– Суходольский Михаил Хрисанфович…
Пока служитель, высунув от усердия кончик языка, чиркал пером, Миша осматривался. Ковровая дорожка вытерта. Стойка обшарпанная. Обои выцвели. Штукатурка на потолке – в тонкой паутинке трещин. В углах пыль, паутина. Зато тепло и не дует, в кои-то веки. По холлу бродил мужчина армянской наружности, без шапки и в расстёгнутом кожухе. Горбоносое, чуть смуглое лицо, усы аккуратно подстрижены «в щёточку». Под кожухом – длинный кожаный фартук с большим карманом. Из кармана выглядывал сапожницкий молоток с узким бойком и сдвоенным зацепом-гвоздодёром.
Чем тут занят сапожник?
Армянин смахивал на путевого обходчика – он изучал холл с целенаправленной сосредоточенностью. Так же обходчик идёт вдоль состава, заглядывает под вагоны, простукивает каждую буксу. Вот сапожник цокнул языком, передвинул облезлый стул. Раздёрнул ветхие занавески на окне, выходящем на улицу. Колупнул ногтем стекло, кажется, остался недоволен. Повернул шпингалет, но открывать окно раздумал. Переместился дальше, снял со стены картину – мазня, речной пейзаж – перевесил на свободный гвоздь двумя аршинами левее. Отошёл, полюбовался. Вернулся, поправил.
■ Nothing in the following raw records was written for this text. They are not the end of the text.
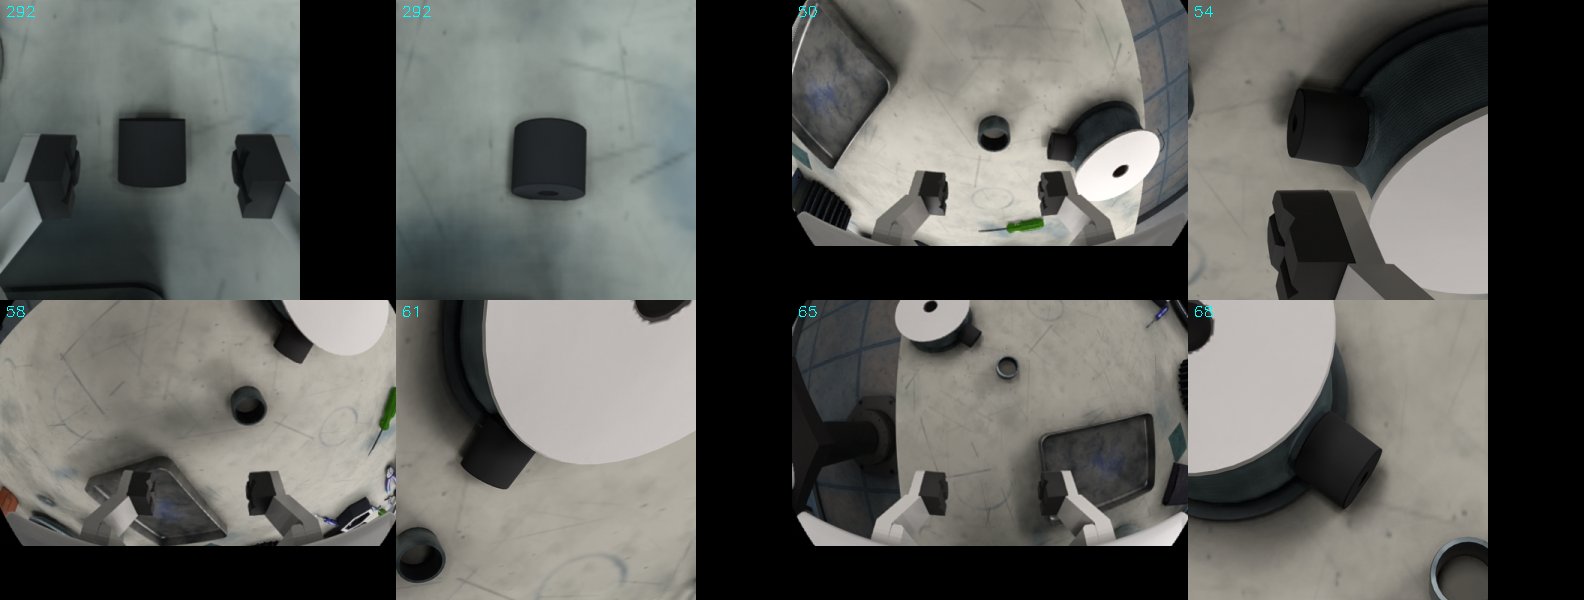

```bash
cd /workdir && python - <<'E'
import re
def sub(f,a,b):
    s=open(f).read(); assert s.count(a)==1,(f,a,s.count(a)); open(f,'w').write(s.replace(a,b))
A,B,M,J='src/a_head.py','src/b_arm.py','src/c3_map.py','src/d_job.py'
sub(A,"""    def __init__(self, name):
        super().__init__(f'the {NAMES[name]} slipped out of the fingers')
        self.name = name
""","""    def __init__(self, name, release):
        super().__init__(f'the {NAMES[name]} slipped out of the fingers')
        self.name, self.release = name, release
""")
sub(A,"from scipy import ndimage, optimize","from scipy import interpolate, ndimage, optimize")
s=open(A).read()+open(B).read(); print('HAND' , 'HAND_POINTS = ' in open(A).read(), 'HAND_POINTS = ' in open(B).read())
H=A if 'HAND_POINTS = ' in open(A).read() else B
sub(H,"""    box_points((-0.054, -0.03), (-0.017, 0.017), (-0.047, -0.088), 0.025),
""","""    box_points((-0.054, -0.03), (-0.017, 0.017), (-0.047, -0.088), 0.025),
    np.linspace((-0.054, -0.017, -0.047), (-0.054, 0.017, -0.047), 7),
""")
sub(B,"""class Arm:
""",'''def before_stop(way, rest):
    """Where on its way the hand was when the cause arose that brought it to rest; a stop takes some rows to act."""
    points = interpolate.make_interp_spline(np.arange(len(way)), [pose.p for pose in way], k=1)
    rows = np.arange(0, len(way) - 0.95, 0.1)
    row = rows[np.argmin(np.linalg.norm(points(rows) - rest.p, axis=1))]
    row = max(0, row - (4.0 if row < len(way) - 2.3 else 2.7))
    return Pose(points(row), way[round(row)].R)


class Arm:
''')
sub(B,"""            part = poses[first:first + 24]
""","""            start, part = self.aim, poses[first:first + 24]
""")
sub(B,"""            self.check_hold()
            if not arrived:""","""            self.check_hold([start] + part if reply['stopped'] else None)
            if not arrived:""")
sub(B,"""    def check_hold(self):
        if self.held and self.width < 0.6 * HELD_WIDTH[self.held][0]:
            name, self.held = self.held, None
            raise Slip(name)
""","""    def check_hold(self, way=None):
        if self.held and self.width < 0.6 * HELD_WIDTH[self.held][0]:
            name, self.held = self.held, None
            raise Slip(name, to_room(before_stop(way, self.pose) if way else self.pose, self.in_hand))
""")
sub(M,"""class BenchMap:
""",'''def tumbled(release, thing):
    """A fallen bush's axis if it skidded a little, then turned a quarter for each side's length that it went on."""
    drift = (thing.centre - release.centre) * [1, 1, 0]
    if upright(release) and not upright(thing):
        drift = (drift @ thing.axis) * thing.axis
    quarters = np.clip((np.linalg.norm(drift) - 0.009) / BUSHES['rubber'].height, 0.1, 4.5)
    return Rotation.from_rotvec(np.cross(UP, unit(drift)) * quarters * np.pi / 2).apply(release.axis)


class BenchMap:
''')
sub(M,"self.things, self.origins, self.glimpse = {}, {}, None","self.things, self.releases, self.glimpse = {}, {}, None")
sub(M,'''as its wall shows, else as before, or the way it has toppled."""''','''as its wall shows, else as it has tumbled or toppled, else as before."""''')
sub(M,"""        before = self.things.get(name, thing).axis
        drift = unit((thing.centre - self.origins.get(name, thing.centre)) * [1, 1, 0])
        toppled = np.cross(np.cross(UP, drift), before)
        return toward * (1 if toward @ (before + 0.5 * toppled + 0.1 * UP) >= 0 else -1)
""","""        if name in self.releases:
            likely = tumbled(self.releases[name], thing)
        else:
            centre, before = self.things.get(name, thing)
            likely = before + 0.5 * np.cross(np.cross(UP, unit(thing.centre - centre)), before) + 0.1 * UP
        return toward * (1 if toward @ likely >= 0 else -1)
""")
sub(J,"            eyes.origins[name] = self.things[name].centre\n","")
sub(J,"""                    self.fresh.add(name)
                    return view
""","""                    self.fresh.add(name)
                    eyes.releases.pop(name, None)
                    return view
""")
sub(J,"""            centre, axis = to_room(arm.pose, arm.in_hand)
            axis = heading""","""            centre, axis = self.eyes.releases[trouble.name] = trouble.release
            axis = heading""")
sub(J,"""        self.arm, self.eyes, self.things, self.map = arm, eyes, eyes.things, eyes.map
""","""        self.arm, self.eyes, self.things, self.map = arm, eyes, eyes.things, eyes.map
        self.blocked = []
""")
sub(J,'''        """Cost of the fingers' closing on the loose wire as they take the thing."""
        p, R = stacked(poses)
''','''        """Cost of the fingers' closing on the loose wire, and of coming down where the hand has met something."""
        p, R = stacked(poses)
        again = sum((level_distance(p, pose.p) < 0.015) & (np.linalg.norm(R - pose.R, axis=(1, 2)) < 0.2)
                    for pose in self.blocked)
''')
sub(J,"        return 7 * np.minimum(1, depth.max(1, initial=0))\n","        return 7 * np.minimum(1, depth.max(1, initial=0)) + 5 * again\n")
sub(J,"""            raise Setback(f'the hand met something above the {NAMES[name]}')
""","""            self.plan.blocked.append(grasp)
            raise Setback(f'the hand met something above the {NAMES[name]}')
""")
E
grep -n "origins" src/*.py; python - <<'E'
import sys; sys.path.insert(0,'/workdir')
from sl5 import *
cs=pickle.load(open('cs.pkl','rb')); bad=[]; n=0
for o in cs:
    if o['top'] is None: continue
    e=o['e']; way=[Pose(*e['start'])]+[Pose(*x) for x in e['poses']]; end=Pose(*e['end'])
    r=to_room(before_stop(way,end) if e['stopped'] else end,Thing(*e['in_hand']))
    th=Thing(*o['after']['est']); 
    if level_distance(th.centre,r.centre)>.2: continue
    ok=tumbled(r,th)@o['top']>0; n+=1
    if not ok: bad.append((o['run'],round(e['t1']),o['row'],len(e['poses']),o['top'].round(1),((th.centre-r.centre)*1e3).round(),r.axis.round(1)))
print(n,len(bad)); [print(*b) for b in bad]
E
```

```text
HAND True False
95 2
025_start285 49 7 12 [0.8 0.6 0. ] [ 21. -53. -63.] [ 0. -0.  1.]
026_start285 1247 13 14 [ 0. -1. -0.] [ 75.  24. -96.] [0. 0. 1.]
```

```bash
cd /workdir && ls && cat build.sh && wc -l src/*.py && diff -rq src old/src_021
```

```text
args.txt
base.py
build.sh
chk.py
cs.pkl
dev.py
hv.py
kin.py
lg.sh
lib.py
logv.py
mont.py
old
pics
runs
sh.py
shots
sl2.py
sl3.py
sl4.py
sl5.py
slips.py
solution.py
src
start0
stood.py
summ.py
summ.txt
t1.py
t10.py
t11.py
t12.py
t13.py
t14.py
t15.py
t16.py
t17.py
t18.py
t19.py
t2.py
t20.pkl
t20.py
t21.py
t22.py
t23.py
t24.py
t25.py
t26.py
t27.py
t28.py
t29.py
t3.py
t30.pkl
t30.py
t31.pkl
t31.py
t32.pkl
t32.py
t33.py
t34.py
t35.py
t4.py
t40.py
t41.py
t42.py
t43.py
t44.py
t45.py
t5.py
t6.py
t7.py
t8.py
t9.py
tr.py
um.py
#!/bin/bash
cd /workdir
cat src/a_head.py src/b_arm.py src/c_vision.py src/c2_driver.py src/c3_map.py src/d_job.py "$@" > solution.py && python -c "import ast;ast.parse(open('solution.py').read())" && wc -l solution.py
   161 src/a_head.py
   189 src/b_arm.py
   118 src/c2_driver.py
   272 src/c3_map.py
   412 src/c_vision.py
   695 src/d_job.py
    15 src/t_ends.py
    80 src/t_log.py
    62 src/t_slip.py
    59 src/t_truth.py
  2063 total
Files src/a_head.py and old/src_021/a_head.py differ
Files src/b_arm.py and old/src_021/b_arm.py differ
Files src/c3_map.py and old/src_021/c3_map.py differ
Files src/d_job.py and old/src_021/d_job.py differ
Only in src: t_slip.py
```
На взгляд Миши, теперь картина висела криво, но сапожника результат устроил.
На месте служителя Клёст давно выгнал бы бездельника на мороз. Но служитель если и поглядывал на сапожника, то с поощрительной улыбкой, как если бы армянин подрядился к Монне художником-оформителем.
– РТА, – ухмыльнулся служитель.
– Что?
– РТА. Разъездной торговый агент. Вы, значит.
Миша наклонился к дураку:
– У вас нездоровая тяга к сокращениям?
Бледный как мел, служитель рассыпался в извинениях. Шутка уже не казалась ему такой смешной, как вначале.
– Ваш номер одиннадцатый, налево по коридору. Вот, пожалуйста, ключ. Приятного вам отдыха.
Принимая ключ с деревянным номерком, на котором стояла цифра «11», Клёст оглушительно чихнул.
– Пошлите кого-нибудь в аптеку, пусть купит ивовой коры. Кипяток у вас найдётся? Мне нужен отвар от простуды.
Он положил на стойку серебряный полтинник:
– Сдачу оставьте себе за труды.
– Не извольте беспокоиться, – полтинник исчез в мгновение ока. – Всё сделаем в лучшем виде!
Войдя в номер, Миша понял, что счастлив.
* * *
Клёст был свято уверен: стоит ему добраться до кровати, и он мигом провалится в вожделенный сон. Что ему скрипы, стоны, шорохи, когда глаза слипаются, а тело молит об отдыхе? Но стоило Мише раздеться до кальсон и исподней рубахи, как откуда-то задул предательский сквозняк. Мишу сотряс такой озноб, что зубы буквально выбили мёрзлую барабанную дробь. Поджимая пальцы на зябнущих ступнях, он прошлёпал к окну, проверил: всё заперто и заклеено на зиму, ниоткуда не дует.